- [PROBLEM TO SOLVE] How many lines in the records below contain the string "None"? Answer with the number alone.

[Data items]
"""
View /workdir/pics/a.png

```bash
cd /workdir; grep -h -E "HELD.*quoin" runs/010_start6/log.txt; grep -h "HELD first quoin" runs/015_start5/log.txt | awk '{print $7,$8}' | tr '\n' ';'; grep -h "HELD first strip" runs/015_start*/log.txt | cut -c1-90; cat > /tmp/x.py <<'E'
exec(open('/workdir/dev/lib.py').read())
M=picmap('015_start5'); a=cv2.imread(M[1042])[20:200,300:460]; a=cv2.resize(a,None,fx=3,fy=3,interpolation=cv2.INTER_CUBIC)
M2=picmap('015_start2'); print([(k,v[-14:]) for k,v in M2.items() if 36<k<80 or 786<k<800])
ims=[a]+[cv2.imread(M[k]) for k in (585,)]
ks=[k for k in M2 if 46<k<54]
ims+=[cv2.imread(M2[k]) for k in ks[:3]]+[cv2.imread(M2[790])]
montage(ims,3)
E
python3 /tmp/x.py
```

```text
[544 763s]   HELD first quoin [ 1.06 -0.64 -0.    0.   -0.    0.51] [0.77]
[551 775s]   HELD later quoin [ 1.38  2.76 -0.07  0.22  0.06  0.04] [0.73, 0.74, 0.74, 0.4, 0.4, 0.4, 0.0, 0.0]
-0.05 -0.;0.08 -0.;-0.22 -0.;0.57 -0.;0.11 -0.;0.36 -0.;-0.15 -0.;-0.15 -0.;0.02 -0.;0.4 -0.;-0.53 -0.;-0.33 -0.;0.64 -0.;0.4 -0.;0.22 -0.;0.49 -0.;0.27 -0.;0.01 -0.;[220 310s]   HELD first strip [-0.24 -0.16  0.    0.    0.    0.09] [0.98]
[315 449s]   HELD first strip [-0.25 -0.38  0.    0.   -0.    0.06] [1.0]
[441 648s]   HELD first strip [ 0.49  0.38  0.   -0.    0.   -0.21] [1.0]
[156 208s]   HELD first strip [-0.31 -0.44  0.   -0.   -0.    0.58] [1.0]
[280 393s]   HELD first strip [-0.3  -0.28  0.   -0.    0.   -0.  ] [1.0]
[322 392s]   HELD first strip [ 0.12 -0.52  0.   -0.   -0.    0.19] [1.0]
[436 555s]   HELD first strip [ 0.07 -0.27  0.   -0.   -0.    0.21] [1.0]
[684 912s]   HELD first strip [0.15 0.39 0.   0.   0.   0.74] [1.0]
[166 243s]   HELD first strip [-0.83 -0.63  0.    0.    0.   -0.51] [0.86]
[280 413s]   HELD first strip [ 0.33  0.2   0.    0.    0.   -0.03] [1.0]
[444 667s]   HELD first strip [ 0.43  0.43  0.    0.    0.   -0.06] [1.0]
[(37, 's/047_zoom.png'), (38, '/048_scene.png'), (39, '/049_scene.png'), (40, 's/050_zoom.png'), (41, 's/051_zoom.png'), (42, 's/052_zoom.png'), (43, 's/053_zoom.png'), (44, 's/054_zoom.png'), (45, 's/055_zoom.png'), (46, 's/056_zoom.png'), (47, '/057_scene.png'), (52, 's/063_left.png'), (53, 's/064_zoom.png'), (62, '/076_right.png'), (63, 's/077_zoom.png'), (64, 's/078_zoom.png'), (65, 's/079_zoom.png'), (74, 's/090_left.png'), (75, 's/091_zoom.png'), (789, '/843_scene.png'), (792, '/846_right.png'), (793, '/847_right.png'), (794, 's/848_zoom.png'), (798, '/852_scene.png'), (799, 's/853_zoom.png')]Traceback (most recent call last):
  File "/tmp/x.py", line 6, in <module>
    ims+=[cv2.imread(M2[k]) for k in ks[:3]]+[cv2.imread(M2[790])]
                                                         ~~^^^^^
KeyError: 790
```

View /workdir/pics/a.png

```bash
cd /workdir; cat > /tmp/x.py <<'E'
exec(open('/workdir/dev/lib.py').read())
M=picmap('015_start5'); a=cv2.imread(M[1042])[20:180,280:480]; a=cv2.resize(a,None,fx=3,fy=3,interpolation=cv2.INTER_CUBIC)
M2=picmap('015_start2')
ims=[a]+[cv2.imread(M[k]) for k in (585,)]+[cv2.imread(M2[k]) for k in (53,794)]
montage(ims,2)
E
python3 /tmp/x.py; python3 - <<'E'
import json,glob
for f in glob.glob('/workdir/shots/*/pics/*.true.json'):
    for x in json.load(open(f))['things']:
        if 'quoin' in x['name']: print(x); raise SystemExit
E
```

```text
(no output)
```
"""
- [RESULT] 2